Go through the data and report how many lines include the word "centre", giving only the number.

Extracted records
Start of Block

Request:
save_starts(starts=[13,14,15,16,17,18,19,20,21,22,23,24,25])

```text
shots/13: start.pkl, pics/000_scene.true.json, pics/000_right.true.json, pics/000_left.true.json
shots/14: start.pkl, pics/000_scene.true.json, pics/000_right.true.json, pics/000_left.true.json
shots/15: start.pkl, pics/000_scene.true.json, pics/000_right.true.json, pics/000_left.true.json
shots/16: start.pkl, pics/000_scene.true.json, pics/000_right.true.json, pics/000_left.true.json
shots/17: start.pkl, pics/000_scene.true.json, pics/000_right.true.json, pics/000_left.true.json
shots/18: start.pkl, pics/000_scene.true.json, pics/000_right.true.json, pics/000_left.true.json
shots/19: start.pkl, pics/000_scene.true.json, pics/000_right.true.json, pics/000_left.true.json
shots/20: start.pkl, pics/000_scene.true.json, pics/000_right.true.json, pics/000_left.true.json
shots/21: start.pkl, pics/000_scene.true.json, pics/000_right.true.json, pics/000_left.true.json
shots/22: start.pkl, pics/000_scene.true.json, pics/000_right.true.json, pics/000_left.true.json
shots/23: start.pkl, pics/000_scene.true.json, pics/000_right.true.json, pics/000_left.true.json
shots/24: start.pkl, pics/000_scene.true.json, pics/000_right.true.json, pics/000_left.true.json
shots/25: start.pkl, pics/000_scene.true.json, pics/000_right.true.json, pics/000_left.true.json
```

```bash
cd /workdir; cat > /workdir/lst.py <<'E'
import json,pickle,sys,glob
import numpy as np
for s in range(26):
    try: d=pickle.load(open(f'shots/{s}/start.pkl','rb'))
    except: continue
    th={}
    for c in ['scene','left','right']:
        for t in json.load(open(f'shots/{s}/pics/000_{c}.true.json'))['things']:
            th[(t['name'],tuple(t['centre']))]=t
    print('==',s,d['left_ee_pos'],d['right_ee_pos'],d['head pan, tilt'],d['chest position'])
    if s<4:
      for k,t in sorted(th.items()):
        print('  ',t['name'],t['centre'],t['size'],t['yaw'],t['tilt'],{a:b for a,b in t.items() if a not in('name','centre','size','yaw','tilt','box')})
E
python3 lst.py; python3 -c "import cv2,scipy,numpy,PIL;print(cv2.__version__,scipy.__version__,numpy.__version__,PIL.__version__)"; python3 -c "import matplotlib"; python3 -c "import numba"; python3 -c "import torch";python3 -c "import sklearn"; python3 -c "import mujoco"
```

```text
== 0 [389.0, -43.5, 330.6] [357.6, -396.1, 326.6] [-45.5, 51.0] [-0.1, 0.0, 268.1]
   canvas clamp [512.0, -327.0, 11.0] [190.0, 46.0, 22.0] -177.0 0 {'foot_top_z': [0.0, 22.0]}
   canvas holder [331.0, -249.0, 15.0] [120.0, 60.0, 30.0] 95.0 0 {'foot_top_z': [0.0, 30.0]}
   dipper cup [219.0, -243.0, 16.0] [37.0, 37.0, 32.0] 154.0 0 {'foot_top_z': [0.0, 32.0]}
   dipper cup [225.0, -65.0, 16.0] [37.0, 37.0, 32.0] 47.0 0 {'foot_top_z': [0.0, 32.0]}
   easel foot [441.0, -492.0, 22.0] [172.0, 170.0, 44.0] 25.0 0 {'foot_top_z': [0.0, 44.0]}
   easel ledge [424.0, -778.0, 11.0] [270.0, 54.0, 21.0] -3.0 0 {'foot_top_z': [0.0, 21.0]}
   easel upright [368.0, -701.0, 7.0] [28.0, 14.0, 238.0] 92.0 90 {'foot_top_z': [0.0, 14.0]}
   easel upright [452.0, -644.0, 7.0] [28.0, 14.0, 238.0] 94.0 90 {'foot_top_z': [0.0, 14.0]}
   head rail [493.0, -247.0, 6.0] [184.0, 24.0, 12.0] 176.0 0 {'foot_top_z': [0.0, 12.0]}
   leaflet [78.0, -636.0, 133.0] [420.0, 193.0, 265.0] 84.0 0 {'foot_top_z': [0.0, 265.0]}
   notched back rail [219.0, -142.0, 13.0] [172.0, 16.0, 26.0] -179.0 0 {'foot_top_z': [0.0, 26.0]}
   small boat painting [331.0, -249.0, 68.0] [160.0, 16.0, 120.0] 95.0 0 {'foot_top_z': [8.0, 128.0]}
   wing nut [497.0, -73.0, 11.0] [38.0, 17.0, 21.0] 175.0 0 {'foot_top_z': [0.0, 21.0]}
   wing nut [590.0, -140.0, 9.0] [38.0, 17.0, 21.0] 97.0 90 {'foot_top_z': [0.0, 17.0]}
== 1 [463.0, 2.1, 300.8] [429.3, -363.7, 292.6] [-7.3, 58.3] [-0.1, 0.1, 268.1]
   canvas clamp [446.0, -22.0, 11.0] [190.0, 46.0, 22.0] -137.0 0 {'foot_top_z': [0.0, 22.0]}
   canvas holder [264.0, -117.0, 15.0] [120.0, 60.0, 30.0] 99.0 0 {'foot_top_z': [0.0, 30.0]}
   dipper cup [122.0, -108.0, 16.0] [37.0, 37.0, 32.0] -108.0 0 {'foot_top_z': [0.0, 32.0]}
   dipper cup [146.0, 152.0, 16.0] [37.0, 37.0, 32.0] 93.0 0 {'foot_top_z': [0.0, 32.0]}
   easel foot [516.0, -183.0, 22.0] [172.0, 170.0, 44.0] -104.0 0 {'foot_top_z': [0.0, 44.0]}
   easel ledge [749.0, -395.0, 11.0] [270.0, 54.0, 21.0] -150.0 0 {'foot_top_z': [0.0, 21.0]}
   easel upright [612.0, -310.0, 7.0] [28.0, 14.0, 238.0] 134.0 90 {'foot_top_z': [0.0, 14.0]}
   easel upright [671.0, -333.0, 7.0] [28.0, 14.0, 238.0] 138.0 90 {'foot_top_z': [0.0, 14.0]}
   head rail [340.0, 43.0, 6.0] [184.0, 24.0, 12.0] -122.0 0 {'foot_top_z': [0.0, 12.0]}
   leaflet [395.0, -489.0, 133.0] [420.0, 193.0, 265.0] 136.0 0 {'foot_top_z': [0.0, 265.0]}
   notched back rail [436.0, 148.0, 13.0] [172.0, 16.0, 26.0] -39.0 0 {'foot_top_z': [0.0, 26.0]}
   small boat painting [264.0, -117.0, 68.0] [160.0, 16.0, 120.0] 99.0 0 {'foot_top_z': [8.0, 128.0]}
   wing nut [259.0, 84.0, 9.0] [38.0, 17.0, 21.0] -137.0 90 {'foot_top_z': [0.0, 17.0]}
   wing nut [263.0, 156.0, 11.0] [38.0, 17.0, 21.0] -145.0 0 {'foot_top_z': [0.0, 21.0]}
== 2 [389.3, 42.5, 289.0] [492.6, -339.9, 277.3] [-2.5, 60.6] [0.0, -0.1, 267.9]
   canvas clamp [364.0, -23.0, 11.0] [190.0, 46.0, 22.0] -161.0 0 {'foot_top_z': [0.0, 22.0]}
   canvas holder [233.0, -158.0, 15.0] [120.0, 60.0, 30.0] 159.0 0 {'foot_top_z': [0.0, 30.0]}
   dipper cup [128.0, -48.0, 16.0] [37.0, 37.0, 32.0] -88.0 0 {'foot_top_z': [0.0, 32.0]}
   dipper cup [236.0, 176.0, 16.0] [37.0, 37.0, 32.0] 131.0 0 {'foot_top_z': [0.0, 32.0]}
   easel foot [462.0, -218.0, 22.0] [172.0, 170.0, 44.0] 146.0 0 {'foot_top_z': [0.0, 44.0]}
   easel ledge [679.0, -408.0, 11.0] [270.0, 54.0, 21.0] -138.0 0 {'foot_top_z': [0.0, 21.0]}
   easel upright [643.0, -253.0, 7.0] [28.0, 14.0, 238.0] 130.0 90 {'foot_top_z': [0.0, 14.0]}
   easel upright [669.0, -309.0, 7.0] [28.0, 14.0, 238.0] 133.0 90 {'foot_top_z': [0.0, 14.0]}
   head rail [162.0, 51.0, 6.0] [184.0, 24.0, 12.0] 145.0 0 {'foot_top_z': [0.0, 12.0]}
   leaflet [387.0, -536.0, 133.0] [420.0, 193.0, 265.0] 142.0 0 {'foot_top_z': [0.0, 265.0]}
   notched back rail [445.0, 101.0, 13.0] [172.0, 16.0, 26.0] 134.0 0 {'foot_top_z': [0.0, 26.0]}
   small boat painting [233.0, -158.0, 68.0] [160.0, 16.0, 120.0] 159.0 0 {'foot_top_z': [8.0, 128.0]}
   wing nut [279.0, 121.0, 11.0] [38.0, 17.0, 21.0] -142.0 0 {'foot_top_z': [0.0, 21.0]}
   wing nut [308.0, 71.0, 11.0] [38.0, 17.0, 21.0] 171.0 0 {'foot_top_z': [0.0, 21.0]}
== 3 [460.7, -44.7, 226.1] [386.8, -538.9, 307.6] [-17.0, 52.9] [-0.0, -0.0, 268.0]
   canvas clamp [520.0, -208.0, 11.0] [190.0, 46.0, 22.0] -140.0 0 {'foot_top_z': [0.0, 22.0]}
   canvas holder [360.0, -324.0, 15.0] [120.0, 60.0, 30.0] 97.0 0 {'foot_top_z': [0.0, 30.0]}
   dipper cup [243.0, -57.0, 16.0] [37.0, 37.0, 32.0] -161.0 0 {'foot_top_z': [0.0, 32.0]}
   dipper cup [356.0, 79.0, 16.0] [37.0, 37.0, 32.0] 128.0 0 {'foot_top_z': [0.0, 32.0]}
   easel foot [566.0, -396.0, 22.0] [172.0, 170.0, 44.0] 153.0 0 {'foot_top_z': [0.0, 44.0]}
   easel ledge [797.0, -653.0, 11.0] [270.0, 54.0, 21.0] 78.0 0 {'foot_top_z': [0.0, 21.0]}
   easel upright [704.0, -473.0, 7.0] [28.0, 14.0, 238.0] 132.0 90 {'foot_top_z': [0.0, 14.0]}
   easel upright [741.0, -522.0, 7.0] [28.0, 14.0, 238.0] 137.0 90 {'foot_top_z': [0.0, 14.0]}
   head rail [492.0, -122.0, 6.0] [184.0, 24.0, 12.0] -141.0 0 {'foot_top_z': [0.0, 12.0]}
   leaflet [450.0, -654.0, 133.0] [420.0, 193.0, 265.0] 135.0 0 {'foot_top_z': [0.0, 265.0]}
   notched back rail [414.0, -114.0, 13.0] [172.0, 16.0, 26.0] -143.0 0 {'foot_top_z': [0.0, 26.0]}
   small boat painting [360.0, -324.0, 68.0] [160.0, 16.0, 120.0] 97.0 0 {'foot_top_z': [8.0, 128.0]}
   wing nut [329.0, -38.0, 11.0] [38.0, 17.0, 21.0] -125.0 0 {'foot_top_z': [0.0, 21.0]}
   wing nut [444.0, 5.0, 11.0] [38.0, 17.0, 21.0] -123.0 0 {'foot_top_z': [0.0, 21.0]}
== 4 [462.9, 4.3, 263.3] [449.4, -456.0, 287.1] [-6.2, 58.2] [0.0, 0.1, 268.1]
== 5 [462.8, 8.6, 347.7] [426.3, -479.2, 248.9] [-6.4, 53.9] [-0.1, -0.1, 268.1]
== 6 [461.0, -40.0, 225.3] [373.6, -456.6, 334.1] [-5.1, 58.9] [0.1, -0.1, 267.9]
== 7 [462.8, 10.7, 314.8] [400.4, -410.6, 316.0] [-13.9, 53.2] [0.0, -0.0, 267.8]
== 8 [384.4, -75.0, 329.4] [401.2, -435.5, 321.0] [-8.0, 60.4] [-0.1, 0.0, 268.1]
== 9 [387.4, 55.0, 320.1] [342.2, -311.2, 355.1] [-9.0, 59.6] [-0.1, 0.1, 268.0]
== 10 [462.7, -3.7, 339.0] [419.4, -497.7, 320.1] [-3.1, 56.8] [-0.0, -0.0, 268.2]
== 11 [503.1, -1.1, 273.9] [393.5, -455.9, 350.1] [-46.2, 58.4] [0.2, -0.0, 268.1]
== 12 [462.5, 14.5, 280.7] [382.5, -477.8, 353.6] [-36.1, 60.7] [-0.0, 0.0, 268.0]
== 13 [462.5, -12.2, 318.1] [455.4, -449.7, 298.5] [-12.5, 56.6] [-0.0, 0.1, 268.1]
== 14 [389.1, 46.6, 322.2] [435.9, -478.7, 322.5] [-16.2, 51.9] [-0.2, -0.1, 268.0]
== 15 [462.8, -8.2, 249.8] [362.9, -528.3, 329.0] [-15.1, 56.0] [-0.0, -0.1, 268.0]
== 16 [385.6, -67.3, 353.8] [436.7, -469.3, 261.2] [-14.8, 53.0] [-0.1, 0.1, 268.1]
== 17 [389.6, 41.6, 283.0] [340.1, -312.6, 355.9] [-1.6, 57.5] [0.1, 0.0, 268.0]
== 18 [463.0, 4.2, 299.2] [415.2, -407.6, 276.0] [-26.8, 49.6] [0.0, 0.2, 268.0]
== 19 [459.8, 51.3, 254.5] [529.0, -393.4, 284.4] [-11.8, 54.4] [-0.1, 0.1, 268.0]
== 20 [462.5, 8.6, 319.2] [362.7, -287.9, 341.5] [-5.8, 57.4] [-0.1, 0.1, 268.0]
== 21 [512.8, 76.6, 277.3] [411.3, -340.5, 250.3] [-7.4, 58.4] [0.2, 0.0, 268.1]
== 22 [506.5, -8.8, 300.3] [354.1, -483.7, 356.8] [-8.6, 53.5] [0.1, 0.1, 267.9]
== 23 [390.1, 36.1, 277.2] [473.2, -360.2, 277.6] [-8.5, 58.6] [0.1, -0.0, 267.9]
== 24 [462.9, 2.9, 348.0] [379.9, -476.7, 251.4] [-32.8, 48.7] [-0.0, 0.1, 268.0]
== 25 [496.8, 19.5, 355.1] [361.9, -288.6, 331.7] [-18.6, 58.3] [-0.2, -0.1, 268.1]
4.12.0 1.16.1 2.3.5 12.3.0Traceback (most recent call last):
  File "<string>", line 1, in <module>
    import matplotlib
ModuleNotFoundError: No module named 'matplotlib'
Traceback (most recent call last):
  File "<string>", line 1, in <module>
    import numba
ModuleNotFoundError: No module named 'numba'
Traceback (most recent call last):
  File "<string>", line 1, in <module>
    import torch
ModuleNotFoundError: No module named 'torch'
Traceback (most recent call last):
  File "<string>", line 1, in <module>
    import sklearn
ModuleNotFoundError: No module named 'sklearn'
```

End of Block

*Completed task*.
2